The QSBO found a net 3 per cent of firms saying they expect to spend less on plant and machinery over the next 12 months than they did over the past 12 months.
But that caution is not related to the cost of borrowing — and with interest rates at historic lows, it would be odd if it was. Only 4 per cent of firms cite finance as the factor most limiting their ability to lift turnover.
It is worth noting, however, that the QSBO does not directly survey the agriculture sector. If it did, that 4 per cent would almost certainly be higher.
So let's assume businesses' caution on investment reflects uncertainty driven by the news flow, domestic and international.
The latter ought to improve. There is a truce, at least, in the trade war between the United States and China.
More broadly, the OECD compiles composite leading indicators of economic momentum for its own members and the major emerging markets. The latest set, released this week, show growth stabilising in most advanced economies and China, albeit at a lower level than in the past.
New Zealand, meanwhile, is enjoying an exceptionally favourable mix of export and import prices. The terms of trade have been more favourable than this only once since the 1950s. That was two years ago.

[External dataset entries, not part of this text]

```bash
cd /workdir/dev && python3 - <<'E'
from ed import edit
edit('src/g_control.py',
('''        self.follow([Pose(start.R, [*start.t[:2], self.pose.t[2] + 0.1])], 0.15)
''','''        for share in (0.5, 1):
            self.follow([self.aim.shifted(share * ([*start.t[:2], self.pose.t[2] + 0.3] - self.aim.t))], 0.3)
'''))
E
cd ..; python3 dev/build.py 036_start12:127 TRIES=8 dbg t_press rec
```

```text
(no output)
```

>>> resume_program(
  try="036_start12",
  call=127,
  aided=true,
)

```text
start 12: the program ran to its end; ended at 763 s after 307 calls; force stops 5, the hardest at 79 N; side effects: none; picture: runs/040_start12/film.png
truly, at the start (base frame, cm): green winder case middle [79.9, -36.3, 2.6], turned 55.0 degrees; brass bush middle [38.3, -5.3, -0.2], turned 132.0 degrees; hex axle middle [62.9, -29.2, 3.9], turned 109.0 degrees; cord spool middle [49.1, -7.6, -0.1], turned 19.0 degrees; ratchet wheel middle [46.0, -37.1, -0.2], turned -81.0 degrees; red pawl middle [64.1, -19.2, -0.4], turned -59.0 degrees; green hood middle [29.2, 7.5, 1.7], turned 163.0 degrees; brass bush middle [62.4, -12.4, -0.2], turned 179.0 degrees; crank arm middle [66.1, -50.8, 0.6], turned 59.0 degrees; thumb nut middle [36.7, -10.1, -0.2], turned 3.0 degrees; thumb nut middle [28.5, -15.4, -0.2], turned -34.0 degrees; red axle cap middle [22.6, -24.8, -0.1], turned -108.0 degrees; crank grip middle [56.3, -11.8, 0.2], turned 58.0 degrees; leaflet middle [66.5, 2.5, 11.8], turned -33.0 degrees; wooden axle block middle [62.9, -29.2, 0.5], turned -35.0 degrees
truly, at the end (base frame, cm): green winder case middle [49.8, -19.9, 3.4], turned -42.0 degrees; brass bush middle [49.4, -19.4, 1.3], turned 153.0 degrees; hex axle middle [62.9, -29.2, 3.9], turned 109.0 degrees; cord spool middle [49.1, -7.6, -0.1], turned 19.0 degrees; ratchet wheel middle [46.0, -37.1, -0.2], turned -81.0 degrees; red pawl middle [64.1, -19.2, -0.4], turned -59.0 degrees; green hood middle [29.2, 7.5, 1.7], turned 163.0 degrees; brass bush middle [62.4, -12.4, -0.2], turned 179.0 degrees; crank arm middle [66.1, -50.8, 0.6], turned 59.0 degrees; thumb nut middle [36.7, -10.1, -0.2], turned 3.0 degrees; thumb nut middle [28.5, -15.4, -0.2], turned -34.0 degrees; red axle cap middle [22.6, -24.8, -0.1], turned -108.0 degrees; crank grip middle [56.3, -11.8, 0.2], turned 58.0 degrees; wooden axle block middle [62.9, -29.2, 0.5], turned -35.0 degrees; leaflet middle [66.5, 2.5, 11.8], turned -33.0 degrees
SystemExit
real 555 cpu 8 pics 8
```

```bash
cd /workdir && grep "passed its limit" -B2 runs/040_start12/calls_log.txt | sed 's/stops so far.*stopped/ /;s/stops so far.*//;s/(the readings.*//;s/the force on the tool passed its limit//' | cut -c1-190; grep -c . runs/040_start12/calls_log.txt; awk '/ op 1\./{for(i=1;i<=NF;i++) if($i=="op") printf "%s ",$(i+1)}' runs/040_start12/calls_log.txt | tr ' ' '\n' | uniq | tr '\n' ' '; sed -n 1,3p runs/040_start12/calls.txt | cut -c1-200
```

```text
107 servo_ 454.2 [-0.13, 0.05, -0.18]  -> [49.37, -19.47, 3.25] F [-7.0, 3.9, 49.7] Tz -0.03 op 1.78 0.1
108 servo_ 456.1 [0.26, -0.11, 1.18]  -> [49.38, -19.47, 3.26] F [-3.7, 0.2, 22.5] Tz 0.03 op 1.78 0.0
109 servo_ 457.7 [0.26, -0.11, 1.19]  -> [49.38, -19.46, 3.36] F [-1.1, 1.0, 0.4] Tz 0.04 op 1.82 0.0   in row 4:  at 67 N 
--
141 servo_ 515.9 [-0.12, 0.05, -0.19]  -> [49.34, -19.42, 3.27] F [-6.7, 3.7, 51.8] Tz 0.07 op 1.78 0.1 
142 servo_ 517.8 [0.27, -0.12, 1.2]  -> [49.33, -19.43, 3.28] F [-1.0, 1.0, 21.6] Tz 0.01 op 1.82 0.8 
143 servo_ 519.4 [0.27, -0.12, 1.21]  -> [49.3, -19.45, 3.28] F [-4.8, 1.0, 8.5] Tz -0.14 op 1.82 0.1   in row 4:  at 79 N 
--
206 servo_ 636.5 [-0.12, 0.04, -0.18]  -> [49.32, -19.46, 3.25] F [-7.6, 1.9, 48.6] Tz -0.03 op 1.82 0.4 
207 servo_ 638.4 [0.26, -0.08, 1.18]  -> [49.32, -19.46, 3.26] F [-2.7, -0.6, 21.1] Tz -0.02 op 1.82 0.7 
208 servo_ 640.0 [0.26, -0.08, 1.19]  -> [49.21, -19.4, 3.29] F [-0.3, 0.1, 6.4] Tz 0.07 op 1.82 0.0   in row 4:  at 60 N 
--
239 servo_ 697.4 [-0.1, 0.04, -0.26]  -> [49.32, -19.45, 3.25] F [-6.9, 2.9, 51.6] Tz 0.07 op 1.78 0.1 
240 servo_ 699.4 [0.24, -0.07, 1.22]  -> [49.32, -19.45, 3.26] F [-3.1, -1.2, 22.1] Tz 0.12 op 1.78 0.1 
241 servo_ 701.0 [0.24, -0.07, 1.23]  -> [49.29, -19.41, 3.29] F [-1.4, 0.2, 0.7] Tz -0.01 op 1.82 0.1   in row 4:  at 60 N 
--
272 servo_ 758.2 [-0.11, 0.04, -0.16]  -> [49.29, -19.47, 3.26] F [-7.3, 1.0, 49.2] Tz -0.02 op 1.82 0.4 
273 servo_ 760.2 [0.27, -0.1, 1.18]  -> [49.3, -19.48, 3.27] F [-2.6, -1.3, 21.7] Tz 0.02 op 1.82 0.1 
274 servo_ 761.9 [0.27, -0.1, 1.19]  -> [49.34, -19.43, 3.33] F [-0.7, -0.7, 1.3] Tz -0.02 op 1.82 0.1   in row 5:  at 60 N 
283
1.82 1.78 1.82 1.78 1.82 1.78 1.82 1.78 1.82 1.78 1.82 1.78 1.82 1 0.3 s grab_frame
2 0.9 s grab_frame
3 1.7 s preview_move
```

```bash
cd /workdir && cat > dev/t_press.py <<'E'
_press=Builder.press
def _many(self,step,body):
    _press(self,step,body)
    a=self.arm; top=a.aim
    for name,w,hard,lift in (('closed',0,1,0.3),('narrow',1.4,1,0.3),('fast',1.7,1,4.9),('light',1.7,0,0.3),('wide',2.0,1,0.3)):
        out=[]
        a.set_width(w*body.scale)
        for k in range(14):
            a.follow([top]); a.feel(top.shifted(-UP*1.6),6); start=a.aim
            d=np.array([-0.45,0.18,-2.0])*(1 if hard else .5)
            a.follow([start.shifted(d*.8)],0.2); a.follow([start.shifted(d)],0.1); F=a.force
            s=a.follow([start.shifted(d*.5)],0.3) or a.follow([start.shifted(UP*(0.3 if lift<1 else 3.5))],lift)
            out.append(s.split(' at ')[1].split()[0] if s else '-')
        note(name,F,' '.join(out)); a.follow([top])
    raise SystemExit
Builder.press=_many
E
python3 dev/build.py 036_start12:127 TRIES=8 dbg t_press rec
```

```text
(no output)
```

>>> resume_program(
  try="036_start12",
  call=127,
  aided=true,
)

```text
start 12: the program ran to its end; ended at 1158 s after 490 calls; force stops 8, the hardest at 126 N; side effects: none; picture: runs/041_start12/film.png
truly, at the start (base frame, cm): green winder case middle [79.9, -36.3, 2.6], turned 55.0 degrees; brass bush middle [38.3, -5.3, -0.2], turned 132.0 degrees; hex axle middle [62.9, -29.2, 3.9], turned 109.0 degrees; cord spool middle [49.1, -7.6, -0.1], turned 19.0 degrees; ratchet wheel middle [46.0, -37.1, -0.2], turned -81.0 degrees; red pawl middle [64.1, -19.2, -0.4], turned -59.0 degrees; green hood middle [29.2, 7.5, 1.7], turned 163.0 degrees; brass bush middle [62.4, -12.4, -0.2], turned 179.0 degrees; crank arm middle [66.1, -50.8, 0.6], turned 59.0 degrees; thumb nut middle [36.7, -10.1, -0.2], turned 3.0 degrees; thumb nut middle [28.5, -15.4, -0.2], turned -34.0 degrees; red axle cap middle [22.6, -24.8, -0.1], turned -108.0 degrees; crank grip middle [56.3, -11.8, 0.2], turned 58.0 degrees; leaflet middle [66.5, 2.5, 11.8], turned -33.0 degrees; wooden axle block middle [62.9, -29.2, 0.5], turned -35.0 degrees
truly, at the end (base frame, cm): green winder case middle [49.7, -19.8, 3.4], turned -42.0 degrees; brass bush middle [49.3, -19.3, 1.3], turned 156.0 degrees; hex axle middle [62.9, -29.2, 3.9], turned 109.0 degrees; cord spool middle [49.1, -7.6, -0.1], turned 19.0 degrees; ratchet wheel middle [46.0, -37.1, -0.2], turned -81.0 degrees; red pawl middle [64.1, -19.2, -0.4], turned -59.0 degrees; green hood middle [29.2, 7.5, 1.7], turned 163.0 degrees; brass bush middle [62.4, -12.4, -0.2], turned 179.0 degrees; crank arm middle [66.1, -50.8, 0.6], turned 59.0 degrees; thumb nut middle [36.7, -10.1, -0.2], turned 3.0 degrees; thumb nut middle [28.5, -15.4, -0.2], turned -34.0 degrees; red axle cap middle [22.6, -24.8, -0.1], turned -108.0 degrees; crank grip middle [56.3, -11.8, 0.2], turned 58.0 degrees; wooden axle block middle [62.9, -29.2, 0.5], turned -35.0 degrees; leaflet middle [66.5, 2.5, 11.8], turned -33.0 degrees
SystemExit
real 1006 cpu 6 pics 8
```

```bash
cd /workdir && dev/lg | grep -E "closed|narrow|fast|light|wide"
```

The ANZ commodity price index rose 12.9 per cent in New Zealand dollar terms over the course of 2019 and Fonterra is forecasting a payout of $7 a kilogram or better for the current season.
Domestically, a key source of uncertainty relates to fiscal policy.
The construction sector in particular will be keenly awaiting more details on the composition and timing of the increase in infrastructure spending the Government foreshadowed last month.
And as far as its operating expenditure and the modest $900 million deficit now forecast for the current year are concerned, it is worth noting that a week after the Treasury closed off its forecasts for tax revenue, Statistics NZ released national accounts which revised upward by just over $4 billion the level of nominal GDP — a proxy for the tax base — at the start of the current year.
So the forecast deficit might not eventuate. And even if it does, given how low Government debt is by international standards and how cheaply it can borrow, there is no fiscal excuse for May's Budget failing to address the social deficit it inherited.
Altogether it suggests a happier New Year than the QSBO would imply.